One of my favorites to serve as a simple appetizer whether when hosting a dinner party, a BBQ, a brunch, or even to take on a picnic! Who doesn’t love tomatoes with olive oil basil, and garlic served over toasted bread?!?! It’s simple, fresh, and ready in 10 minutes!
There are many ways bruschetta can be served and countless recipes online. At the end of the day you can’t go wrong. It’s a fool proof recipe anyway you slice it. Too much olive oil? Great! Soak it up with more bread!
I’ll share what I have learned over many years to making a great bruschetta!
Tomatoes: I prefer to use Roma tomatoes because they are firmer and hold up better in the olive oil. However, you can use any tomato just squeeze some of the juice and seeds out to prevent mushy texture. I also like to use tri-color cherry tomatoes for a sweeter taste and it really brightens up the dish!
Basil: There are more than one kind of basil. Purple, green, or even lemon! Green is more mild and traditionally used; purple is more pungent with a stronger taste; and lemon is exactly what you think—adds more of a lemon/citrus flavor. I like all three, however I think green is what is typically found at the mainstream grocery stores.
Olive Oil: Good quality matters here. Period.
Garlic: You can either add in raw garlic to the tomato mixture or rub it on the bread immediately after toasting, grilling, or broiling it. Or do both! Really up to your taste. I love garlic so I do both.
Balsamic Vinegar: My secret ingredient. I find it provides a deeper flavor with a little tang. I prefer to mix it in with all other ingredients however you can also drizzle over the top.

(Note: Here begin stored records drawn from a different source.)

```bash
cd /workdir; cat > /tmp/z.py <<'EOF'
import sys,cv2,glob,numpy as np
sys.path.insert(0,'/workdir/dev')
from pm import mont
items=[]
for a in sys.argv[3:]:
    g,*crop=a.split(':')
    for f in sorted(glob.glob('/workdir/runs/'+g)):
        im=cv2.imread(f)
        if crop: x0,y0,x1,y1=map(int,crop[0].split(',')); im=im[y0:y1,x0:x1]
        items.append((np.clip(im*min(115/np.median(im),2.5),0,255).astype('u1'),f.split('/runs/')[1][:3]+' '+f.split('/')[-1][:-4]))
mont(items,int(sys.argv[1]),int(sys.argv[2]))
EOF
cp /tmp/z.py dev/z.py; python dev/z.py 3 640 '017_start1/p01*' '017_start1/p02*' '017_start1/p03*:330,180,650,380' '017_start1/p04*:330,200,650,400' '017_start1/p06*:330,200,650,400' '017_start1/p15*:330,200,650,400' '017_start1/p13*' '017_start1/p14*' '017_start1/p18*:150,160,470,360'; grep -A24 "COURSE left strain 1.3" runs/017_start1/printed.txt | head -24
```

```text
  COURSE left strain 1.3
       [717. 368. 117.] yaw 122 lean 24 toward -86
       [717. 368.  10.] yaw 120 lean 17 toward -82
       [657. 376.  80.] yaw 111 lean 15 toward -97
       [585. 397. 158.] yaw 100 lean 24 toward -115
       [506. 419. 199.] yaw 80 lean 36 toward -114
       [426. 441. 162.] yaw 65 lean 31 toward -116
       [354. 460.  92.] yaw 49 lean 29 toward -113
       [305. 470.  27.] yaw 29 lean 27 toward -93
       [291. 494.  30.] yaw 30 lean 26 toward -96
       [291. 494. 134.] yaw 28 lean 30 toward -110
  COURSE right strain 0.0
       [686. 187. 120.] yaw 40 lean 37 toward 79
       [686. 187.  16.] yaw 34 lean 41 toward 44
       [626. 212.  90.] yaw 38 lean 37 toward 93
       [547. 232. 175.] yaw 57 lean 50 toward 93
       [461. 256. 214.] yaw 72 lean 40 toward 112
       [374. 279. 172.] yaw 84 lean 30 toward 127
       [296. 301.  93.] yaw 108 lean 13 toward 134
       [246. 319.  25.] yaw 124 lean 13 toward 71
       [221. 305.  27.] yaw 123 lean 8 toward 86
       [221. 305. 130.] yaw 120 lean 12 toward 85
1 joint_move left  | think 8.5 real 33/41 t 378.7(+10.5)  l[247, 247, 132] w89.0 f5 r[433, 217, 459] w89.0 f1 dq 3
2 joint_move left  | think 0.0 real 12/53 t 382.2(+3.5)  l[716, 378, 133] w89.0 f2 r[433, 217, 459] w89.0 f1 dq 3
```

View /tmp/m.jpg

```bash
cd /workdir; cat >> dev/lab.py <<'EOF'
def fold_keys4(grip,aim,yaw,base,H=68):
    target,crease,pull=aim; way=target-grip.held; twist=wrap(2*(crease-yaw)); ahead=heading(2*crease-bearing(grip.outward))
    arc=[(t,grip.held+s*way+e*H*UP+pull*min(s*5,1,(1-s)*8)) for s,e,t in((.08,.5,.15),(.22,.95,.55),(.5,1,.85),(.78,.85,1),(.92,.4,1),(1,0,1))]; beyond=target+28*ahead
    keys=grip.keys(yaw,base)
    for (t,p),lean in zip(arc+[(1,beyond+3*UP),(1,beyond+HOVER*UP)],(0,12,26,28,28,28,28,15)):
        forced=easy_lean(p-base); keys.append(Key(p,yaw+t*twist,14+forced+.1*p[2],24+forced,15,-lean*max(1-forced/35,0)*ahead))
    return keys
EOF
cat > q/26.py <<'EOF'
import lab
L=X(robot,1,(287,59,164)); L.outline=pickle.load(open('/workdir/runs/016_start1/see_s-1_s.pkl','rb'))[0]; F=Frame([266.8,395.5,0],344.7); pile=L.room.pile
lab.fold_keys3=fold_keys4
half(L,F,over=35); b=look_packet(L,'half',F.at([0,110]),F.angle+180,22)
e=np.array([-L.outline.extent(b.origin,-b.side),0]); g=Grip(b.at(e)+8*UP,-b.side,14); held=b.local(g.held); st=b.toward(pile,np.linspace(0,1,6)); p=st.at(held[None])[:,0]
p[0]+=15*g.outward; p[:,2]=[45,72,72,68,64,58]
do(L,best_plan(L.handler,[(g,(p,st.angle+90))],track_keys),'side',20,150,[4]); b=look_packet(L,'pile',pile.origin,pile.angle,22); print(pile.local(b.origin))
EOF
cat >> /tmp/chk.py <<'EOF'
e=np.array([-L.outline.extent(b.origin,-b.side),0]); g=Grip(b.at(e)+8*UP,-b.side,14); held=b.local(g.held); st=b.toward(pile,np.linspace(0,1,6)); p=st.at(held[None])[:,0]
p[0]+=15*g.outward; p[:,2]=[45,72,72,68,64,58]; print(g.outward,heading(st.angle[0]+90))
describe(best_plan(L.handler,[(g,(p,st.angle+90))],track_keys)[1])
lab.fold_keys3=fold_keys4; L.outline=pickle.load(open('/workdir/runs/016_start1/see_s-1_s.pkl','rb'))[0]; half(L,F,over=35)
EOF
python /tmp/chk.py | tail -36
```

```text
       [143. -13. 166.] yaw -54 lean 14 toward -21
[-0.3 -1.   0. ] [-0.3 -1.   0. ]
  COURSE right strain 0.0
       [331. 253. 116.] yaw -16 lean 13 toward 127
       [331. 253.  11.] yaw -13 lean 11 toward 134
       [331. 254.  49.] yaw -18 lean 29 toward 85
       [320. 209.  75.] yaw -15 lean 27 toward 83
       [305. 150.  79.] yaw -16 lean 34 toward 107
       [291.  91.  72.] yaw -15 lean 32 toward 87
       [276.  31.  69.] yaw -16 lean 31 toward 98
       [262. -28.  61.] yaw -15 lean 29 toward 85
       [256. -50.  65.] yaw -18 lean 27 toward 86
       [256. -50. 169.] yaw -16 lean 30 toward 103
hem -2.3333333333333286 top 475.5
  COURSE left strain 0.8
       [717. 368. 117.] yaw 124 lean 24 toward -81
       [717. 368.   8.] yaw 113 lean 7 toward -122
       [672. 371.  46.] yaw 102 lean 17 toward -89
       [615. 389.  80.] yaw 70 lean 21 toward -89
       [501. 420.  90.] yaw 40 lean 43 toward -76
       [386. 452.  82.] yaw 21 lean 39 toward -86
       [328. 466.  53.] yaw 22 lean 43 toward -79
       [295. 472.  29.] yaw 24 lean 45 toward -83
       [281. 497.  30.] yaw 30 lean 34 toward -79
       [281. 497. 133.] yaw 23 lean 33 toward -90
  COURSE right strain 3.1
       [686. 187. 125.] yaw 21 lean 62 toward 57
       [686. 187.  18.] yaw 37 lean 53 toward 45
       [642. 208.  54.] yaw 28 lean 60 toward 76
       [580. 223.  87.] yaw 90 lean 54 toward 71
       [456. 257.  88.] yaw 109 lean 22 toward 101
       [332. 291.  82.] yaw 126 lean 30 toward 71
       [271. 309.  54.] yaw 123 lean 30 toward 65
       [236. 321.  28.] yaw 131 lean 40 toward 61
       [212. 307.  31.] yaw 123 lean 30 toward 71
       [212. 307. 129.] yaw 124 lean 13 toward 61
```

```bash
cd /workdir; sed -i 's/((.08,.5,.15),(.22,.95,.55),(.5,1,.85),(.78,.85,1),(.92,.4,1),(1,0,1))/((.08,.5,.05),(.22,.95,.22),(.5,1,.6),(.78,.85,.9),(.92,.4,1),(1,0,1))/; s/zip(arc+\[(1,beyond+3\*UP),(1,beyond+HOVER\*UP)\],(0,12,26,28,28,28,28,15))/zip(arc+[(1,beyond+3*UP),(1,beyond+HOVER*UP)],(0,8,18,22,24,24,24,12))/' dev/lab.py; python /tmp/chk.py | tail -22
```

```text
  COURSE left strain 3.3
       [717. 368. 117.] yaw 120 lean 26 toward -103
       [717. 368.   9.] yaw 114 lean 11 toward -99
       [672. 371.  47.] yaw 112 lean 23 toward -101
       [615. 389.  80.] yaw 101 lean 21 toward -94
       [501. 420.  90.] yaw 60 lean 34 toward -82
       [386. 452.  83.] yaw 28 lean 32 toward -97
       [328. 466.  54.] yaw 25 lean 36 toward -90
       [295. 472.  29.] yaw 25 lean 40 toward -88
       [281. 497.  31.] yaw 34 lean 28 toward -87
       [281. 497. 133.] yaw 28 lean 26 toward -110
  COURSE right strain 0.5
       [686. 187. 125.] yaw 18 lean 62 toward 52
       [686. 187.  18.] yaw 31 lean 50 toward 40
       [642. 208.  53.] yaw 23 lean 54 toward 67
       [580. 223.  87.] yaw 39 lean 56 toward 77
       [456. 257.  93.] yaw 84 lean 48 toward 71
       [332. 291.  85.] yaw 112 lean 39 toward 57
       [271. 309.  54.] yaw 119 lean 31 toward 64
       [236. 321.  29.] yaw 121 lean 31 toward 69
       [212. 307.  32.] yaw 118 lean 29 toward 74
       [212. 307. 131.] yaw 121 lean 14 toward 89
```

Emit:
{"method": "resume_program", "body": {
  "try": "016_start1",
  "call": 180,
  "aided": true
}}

Salt: Salt in cooking is really up to the cook’s discretion. I do recommend using Madon Sea Salt crystals. They are these large flaky crystals that are magical. Add a little at a time then taste.
Bread: Can use Italian rustic bread or any kind of baguette
Optional: Add in fresh mozzarella balls, serve with shaved parmesan, melt the cheese with the bread.
Should bruschetta be served cold?
Room temperature is best in my opinion. No rules to this. It’s good either way!
Can you make bruschetta ahead of time?
Bruschetta is best to let it marinate for thirty minutes up to two hours at room temperature. Any longer then refrigerate in a tightly sealed container up to 24 hours in advance and bring to room temperature before serving. In this case, wait to add the basil till ready to serve so it remains fresh and holds it’s color.
Savory’s Tips Recommendations
- Leftovers are great to use in eggs, pastas, or even baked with fish/chicken
- Make as a sauce for angel hair pasta and toss in shrimp with fresh parmesan
- Reduce the balsamic dressing for a sweeter taste or use the store-bought kind for drizzling
Savory’s Pairing Recommendations
Pair with chianti, dry rose, or my bomb ass sangria that is perfect for hosting!
Great addition to a charcuterie board or as a tapas or make my bruschetta trio for a fun appetizer!
Pin this recipe for later! Talk to me and let me know how you like your bruschetta in the comments below! I love hearing from you!
Classic Style Bruschetta
- 1 Italian loaf or baguette, sliced 1/2 in. thick
- 4 tomatoes, chopped
- 4-6 basil leaves, chiffoned
- 1 clove garlic, finely chopped or cut in half depending on if you toss it in tomatoes or rub on bread
- 2-4 tbsp olive oil
- maldon salt to taste or kosher salt
- 1 tbsp balsamic vinegar, either for drizzling or mix in optional
- Preheat the grill or if using oven turn it on to broil.
- Mix chopped tomatoes, basil, 2 tbsp. of the olive oil, and garlic (if adding it here). Best to let it marinate for 1-2 hr.'s for the flavors to meld together.
- Slice the bread and toast in toaster, grill, or broil until golden brown. Rub with the garlic cut side up (if adding it here) on cut side up. Serve tomato mixture on top sprinkled with additional salt if needed, olive oil, and balsamic if using.
- Marinate the tomato mixture for 1-2 hrs. for the flavors to meld if you have the time. Can be prepared 1 day ahead.
- Salt is up to your discretion. Add to taste.
- Add balsamic directly into the tomato mixture, however, I like the drizzle for presentation. Or do both.
- For the garlic, if you rub it directly on the bread it’s not as sharp as it would be mixed in raw into the tomato mixture.